Eventually, I planted the two young Angel's trumpets up near my mother's herb garden in rich soil that, long ago, was annually flooded marshland. They thrived. Now, the blossoms are blood-red, fire-red, and deliriously beautiful. Just looking at them is like touching a dream; you can tell they are hallucinogenic, and treading the line toward deadly. Their hallucinogenic properties are very strong, described as terrifying by those who have tried to ingest the plants recreationally. In many indigenous South American cultures, however, varieties of brugmansia were and are used in ritual divinations, to commune with ancestors, to prophecy and to poison. This is a plant that undoubtedly requires deep respect, that calls up the deeps and the darks of the human mind and the realms of spirits.


The blossoms hang like red bells of winter, tolling in the cold and the darkness. "Angel's trumpet"; I love the holy musicality of that name, the image of sere beings treading the fog, blowing into blood-red trumpet flowers—saintly and utterly pagan at once.


This plant grows near the grave of my childhood cat Delphi, who acquired this thoroughly oracular nickname from his full name, Delphinium, which I bestowed upon him at age five, inspired by his blue eyes. I wonder if this particular plant is thriving because his body has seeped its nutrients nearby. I wonder if he is in the red bells, my first pet, never really mine, with his crossed eyes and his temper.  


A newer blossom, unfurling, damp with its own birth. The skin of it looks like lizard's, holy.
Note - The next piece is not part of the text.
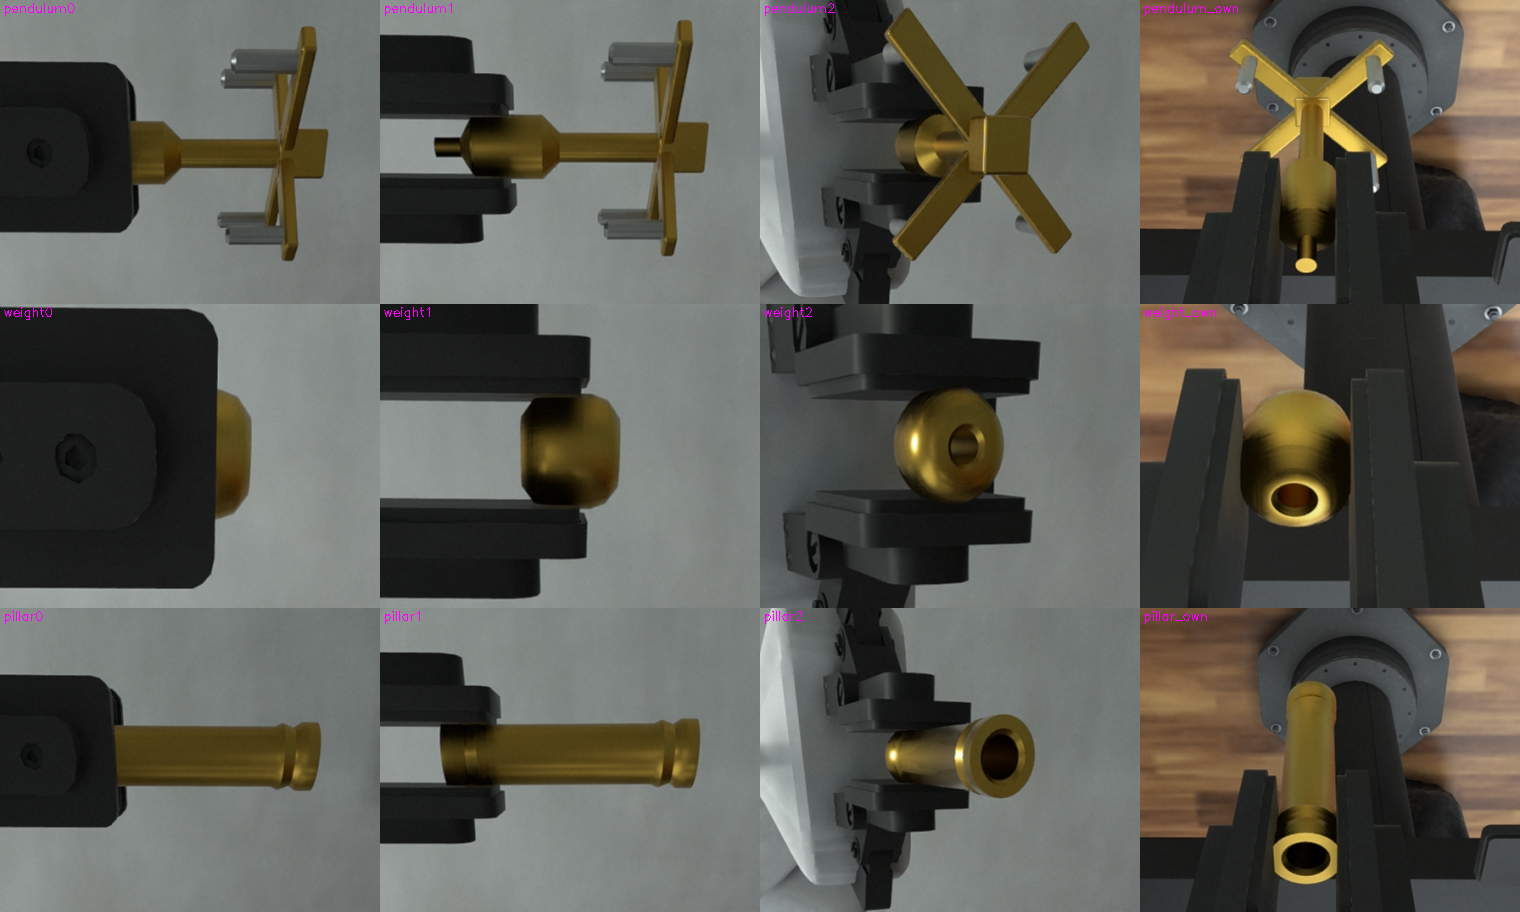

 Inside, many fires are being lit and tended into the long dark evenings, the boughs of people's Christmas trees (left out on the street for garbage pick-up) stolen for kindling. I like to think of the old tales, the Northern European ones of my own mutt-like heritage, and others the world-over, in which the winter sun lingers, like a dark red heart, for a long time each night in the underworld. The night, earth's shadow, holding that heart of fire, red as brugmansia blossoms. The winter, time for the dream-realms and stories that a plant like the red Angel's trumpet can bloom in the human imagination. The red bells, planted with love, growing blood-dark in the cold, open like a dozen winter suns.

Thursday, January 3, 2013

Shapes of the Seashore: the Salt-Tangles


An old dear friend and I spent the first day of the year by the seaside, watching the stones and kelp-nests, the pelicans gliding close to the waves. I love the sound of the tide washing out against dark rocks, how they purr against each other. 


Ocean and wave-woven.


The dome-shell of an old urchin, like a battered and spiked planet, unmoored.


We found the mouth-beak alongside, where all the food goes in and all the waste goes out. What otherworldly lives these ocean-creatures lead. Humbling, purple spiked, kelp-grazing lives. Once, a healthy sea otter population kept these purple urchins in check, a balance of kelp, otter and urchin. Now, the otters are gone, over-hunted by Russian & American fur-traders in the early 19th century. The massive kelp-beds of yore are gone too. The urchins, wild little spiky creatures, are still about.



Sun-bleached urchin-spines. 


There is a perfect perforation of lace inside each urchin shell.


And the stones, silent on the shore, smoothed over and again by water, have deep and restless histories, tossed by tectonic plates, the living earth.


Kelp-fronds that dance like ripple-robed witches, all connected to some great and slippery umbilical cord.


I love how water wears perfect circles, perfect wholes. I'm not sure what it is, but they are immensely pleasing to look at, to touch with your fingertips. In old British traditions, I once read that stones with holes through them were good luck, for healing and fortune, made by fair folk. Maybe it is universal—to be pleased and comforted by water-worn holes in stones.


I am just madly in love with the wild coast where I live. A thousand thanks to it and all of its creatures this new year.